ソフトコーラルなどを含む八放サンゴ亜綱(Octocorallia)では、特に遺伝子の並びが頻繁に変わっている。これまでは、八放サンゴ亜綱を構成する主要な2つの系統群(MalacalcyonaceaとScleralcyonacea)のうち、遺伝子順序の違いはScleralcyonaceaでのみ見られると考えられていた。しかし、Malacalcyonaceaについても詳細に調べた結果、同様に多様な遺伝子順序パターンが存在することが明らかとなった。現在までに、そのバリエーションは14パターン知られている。この多様性には、14個目のタンパク質をコードする遺伝子(mt-mutS)が深く関与している可能性が考えられている。この遺伝子はDNAの損傷を修復する働きを持つと考えられており、ミトコンドリアDNAの修復過程でゲノム内の組換えを促進し、その結果として遺伝子の並びの変化を引き起こしている可能性がある。今後、この仮説を検証するためには、mt-mutSの機能を実験的に明らかにすることが重要である。

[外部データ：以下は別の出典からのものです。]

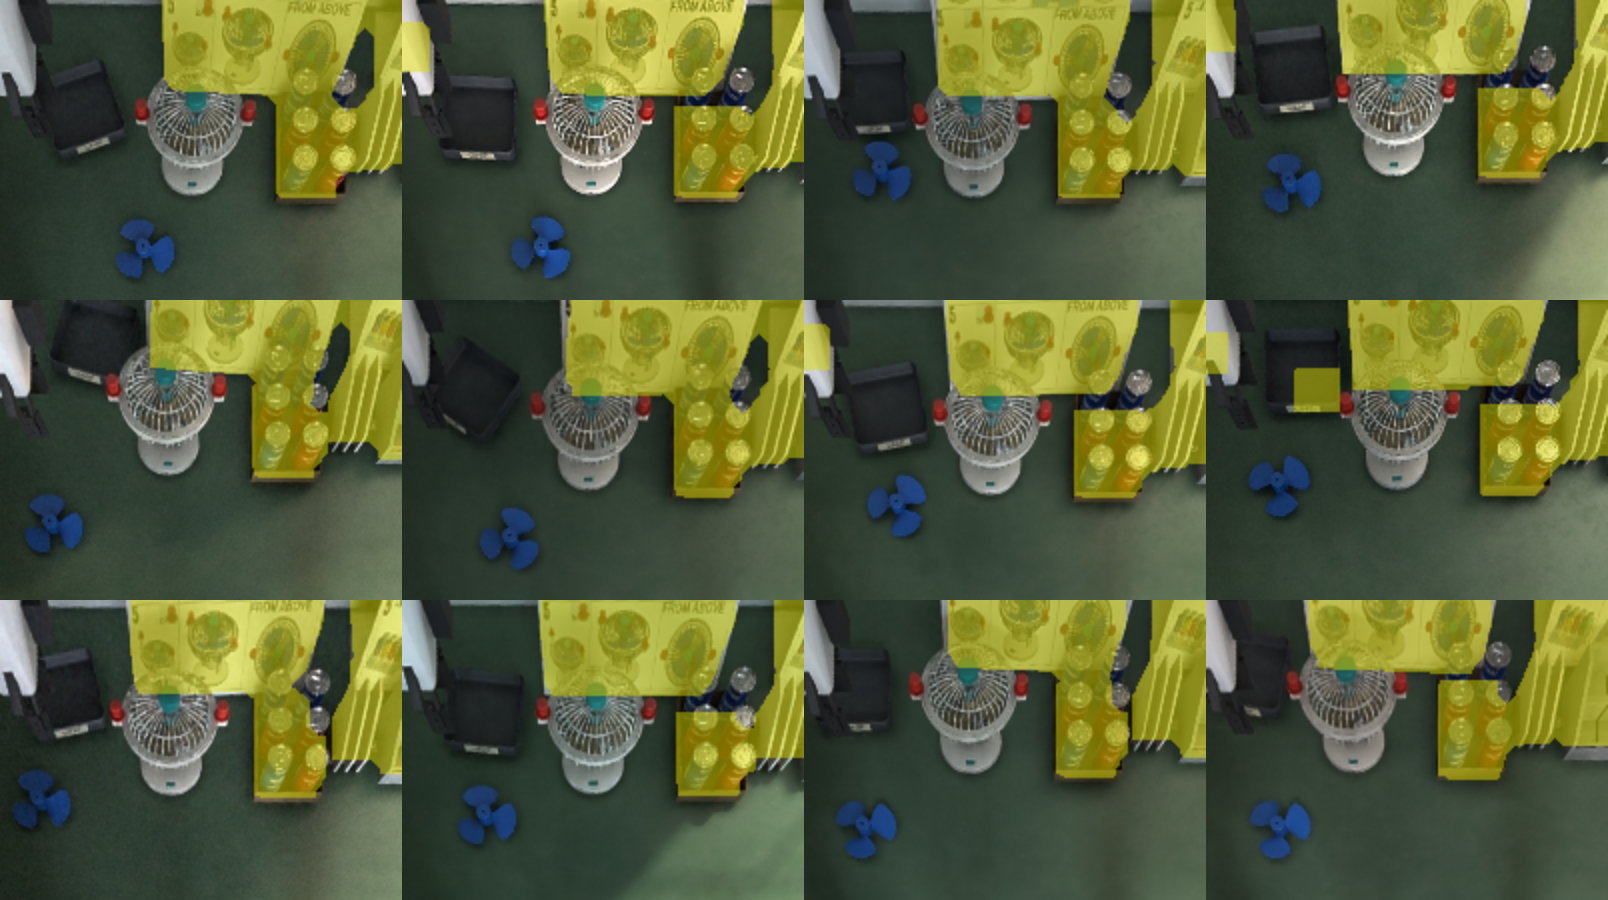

また、スナギンチャク Palythoa tuberculosa と Palythoa caribaeorum のミトコンドリアゲノムからは、新規のORF(タンパク質をコードする可能性のあるDNA配列)が発見された。現在のところ、このORFはこれら2種でのみ確認されている。この遺伝子がどのように誕生したのか、また実際に生体内でどのような機能を担っているのかは未解明であり、今後の重要な研究課題となっている。
関連文献
Yoshioka et al. The mitochondrial genome of Palythoa tuberculosa (Esper, 1805) contains a novel ORF with unknown function. Mitochondrial DNA Part A 35(7–8), 257–262 (2025).
Yoshioka et al. Molecular phylogenetic position of the family Fungiidae (Cnidaria: Anthozoa) based on complete mitochondrial genome sequences. Galaxea, J Coral Reef Stud 26(1), 43–47 (2024).
Yoshioka et al. Extensive mitochondrial genomic analyses reveal dynamic gene order rearrangements in the class Octocorallia (Cnidaria: Anthozoa). Gene Rep 38, 102111 (2025).
Yoshioka et al. Complete mitochondrial genomes of Palauastrea ramosa Yabe & Sugiyama, 1941 and Stylocoeniella guentheri (Bassett-Smith, 1890) reveal their molecular phylogenetic position. Galaxea, J Coral Reef Stud 27(1), 7–12 (2025).